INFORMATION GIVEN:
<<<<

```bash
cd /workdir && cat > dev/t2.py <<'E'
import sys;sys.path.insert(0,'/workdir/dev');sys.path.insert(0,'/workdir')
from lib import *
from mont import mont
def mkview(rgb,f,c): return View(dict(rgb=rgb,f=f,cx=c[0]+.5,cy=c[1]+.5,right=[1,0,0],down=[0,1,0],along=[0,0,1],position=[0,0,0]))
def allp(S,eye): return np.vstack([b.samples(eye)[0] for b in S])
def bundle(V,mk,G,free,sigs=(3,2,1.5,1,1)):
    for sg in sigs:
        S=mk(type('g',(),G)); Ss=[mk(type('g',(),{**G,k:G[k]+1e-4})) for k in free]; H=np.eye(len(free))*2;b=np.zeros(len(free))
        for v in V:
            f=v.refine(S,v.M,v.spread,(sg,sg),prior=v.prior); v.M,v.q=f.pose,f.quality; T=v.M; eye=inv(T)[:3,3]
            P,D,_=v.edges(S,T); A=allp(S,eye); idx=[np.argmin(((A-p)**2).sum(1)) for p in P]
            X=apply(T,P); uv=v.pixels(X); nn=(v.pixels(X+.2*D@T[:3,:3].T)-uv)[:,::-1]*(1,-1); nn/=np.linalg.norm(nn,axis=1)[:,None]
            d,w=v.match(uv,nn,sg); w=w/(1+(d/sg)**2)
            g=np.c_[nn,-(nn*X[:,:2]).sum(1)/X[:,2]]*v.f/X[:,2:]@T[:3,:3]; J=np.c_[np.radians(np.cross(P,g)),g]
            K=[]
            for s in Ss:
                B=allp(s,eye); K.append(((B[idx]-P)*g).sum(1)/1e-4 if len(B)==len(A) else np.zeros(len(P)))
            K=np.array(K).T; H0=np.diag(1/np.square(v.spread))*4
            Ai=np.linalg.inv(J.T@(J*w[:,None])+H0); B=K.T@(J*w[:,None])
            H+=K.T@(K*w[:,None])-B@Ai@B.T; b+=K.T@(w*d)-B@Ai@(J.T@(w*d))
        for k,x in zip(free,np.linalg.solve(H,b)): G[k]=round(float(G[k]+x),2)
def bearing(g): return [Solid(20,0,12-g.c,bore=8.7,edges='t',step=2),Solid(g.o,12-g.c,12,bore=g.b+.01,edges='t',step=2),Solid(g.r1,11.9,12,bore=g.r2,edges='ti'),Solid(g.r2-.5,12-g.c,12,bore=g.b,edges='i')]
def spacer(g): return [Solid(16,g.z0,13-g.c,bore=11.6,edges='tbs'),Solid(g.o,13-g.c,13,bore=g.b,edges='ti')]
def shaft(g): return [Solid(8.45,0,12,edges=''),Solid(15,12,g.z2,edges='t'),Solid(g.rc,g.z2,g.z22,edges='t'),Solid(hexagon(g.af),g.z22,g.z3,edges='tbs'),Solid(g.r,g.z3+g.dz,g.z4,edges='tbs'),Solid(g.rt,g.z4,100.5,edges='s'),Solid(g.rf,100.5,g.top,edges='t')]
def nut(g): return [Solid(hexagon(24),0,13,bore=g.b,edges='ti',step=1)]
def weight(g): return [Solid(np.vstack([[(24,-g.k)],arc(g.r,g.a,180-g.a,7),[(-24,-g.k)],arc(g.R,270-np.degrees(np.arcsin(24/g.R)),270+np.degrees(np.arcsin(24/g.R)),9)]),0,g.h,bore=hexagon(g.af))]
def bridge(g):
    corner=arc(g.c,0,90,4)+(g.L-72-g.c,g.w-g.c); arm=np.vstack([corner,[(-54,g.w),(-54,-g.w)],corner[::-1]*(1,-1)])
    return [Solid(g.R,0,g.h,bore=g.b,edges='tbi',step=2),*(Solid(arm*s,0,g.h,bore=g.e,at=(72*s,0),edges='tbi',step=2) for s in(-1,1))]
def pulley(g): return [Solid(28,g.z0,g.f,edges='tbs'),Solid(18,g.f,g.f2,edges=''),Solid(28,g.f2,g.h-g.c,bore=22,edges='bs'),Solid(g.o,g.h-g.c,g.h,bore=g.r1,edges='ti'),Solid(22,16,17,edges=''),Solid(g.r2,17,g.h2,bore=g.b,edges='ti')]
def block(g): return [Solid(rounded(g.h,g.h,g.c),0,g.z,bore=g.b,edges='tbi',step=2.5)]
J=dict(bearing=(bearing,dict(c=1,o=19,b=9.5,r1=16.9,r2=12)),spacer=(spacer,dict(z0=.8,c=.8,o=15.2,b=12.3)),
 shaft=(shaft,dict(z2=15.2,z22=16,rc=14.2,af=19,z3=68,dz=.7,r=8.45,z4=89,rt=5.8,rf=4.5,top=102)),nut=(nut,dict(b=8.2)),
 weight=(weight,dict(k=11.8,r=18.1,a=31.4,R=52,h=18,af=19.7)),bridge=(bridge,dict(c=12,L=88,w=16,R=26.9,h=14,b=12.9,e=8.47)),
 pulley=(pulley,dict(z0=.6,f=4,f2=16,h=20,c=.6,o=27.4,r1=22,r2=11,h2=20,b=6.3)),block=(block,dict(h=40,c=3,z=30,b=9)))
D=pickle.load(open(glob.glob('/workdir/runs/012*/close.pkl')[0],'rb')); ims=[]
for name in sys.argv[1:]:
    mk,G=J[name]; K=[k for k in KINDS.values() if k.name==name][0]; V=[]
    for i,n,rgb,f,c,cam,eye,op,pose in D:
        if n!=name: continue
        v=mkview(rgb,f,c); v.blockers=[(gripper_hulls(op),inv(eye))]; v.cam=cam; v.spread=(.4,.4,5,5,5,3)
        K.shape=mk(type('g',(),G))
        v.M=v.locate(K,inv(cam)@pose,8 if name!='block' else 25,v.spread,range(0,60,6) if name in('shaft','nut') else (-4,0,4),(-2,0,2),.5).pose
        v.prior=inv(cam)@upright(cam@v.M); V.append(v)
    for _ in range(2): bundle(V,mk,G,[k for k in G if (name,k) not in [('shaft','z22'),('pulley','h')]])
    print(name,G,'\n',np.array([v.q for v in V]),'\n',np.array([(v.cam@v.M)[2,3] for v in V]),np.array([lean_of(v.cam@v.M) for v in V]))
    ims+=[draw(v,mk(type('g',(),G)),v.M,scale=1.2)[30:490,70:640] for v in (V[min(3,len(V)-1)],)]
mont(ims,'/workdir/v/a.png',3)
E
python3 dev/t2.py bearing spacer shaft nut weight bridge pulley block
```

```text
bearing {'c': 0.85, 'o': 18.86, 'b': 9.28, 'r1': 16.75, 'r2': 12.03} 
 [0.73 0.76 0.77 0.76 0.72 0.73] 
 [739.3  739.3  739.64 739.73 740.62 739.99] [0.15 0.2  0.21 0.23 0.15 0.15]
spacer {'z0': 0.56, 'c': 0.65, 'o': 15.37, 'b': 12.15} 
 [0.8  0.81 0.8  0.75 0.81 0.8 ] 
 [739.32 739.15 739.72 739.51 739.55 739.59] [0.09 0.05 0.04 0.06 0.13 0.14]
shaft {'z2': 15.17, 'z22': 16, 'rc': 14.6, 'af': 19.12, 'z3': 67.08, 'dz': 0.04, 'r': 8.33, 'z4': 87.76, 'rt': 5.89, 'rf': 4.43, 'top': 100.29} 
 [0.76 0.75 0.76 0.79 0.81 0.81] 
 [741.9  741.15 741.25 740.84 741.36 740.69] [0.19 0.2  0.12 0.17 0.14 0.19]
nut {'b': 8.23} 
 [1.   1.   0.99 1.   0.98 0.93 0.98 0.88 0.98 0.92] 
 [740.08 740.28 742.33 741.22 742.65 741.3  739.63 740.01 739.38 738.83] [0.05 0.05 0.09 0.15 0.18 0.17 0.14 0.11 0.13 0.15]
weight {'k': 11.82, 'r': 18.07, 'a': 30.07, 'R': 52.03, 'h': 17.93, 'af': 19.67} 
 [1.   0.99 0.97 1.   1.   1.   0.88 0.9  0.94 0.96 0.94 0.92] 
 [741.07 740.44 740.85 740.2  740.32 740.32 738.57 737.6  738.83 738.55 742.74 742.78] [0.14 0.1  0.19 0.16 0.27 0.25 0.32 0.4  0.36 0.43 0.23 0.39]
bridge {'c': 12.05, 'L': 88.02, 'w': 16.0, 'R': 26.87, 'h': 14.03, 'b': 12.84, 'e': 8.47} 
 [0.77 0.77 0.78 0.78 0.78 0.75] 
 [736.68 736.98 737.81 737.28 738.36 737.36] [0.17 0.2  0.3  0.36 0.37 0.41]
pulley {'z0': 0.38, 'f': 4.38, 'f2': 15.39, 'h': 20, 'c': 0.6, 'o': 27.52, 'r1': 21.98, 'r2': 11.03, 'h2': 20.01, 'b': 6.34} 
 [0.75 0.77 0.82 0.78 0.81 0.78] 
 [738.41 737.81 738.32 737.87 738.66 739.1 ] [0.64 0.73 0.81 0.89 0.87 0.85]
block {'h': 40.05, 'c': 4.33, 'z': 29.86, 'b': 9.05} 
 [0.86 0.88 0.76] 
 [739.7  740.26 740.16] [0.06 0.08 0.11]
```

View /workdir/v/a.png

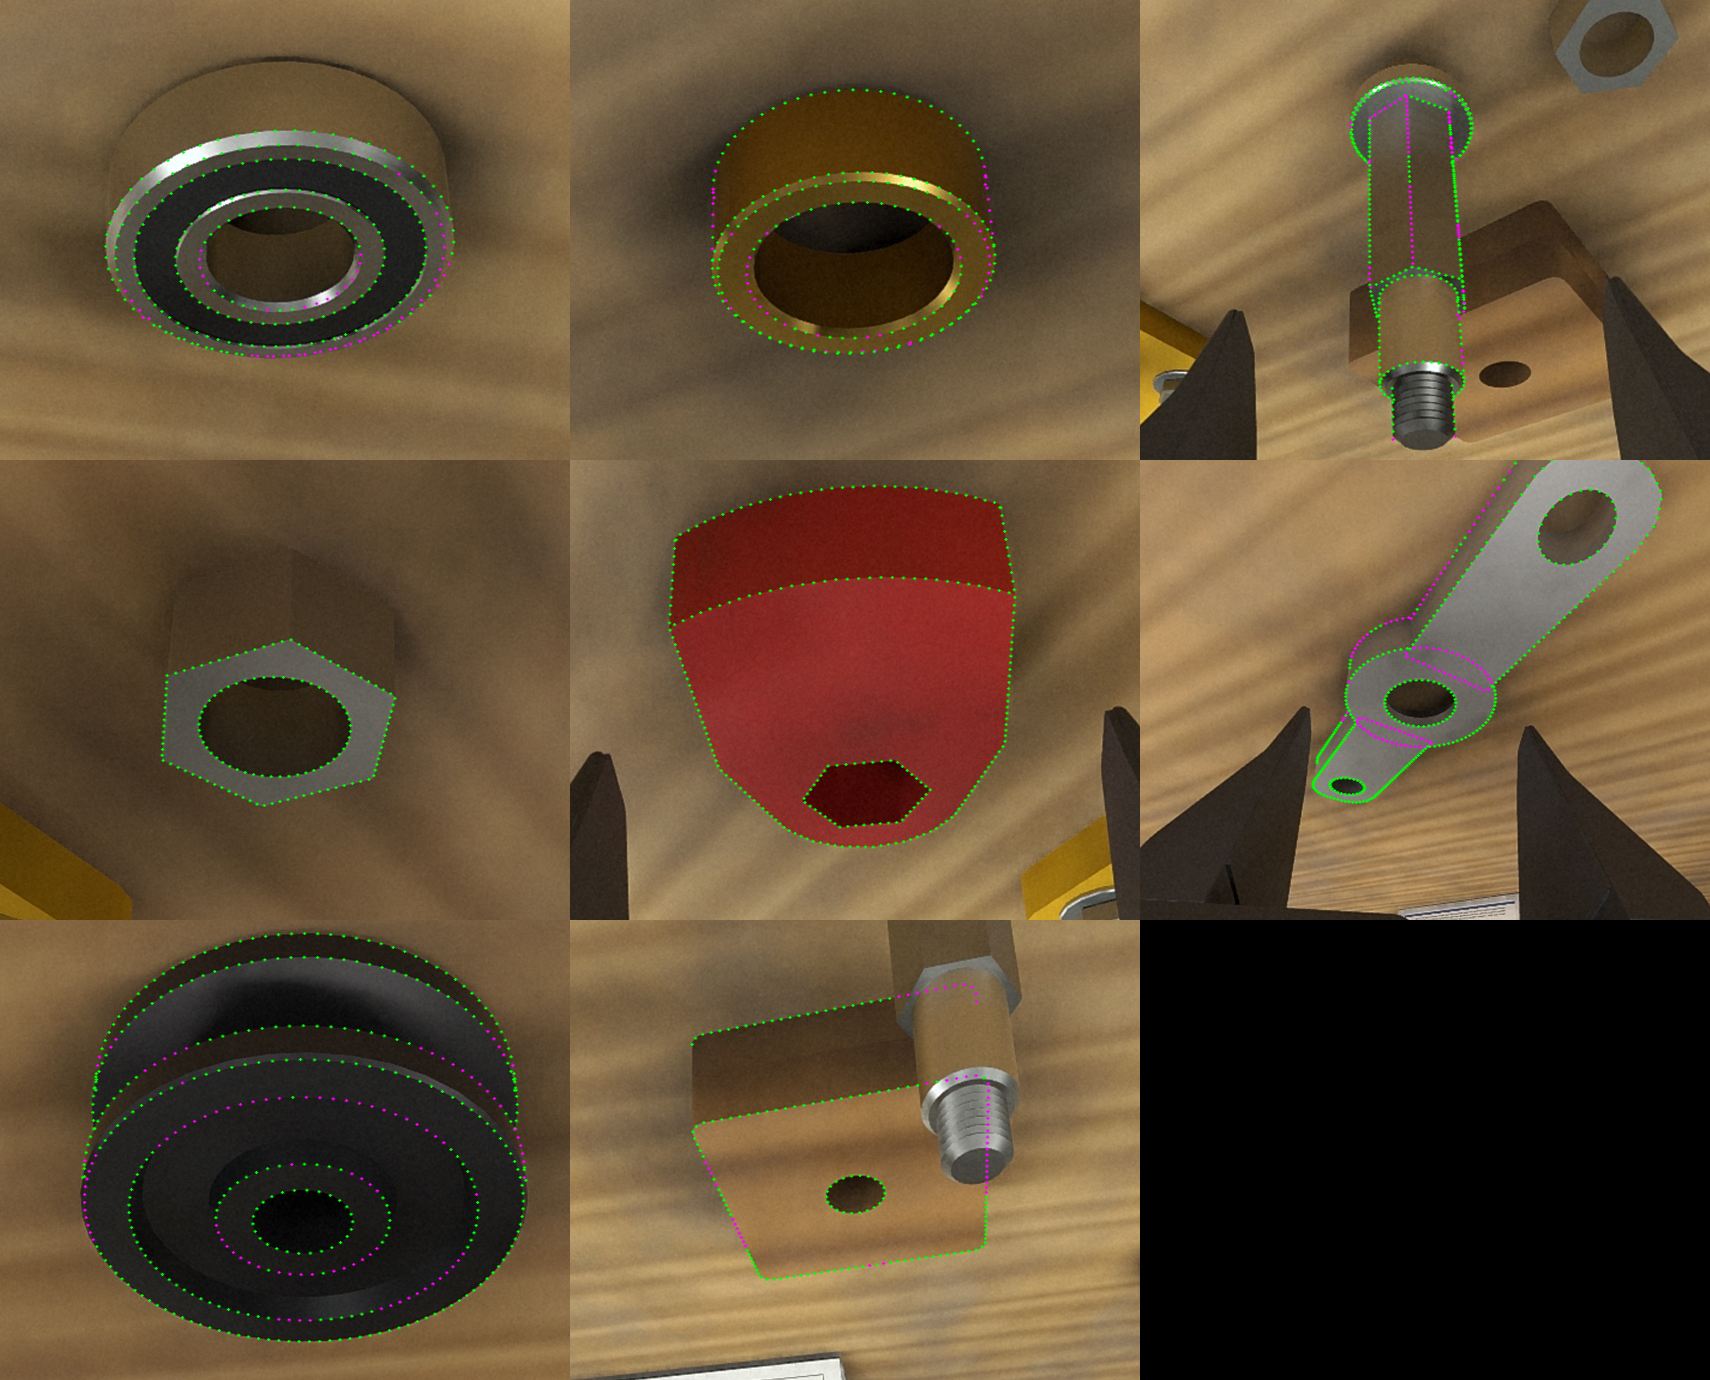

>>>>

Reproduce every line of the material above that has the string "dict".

def mkview(rgb,f,c): return View(dict(rgb=rgb,f=f,cx=c[0]+.5,cy=c[1]+.5,right=[1,0,0],down=[0,1,0],along=[0,0,1],position=[0,0,0]))
J=dict(bearing=(bearing,dict(c=1,o=19,b=9.5,r1=16.9,r2=12)),spacer=(spacer,dict(z0=.8,c=.8,o=15.2,b=12.3)),
 shaft=(shaft,dict(z2=15.2,z22=16,rc=14.2,af=19,z3=68,dz=.7,r=8.45,z4=89,rt=5.8,rf=4.5,top=102)),nut=(nut,dict(b=8.2)),
 weight=(weight,dict(k=11.8,r=18.1,a=31.4,R=52,h=18,af=19.7)),bridge=(bridge,dict(c=12,L=88,w=16,R=26.9,h=14,b=12.9,e=8.47)),
 pulley=(pulley,dict(z0=.6,f=4,f2=16,h=20,c=.6,o=27.4,r1=22,r2=11,h2=20,b=6.3)),block=(block,dict(h=40,c=3,z=30,b=9)))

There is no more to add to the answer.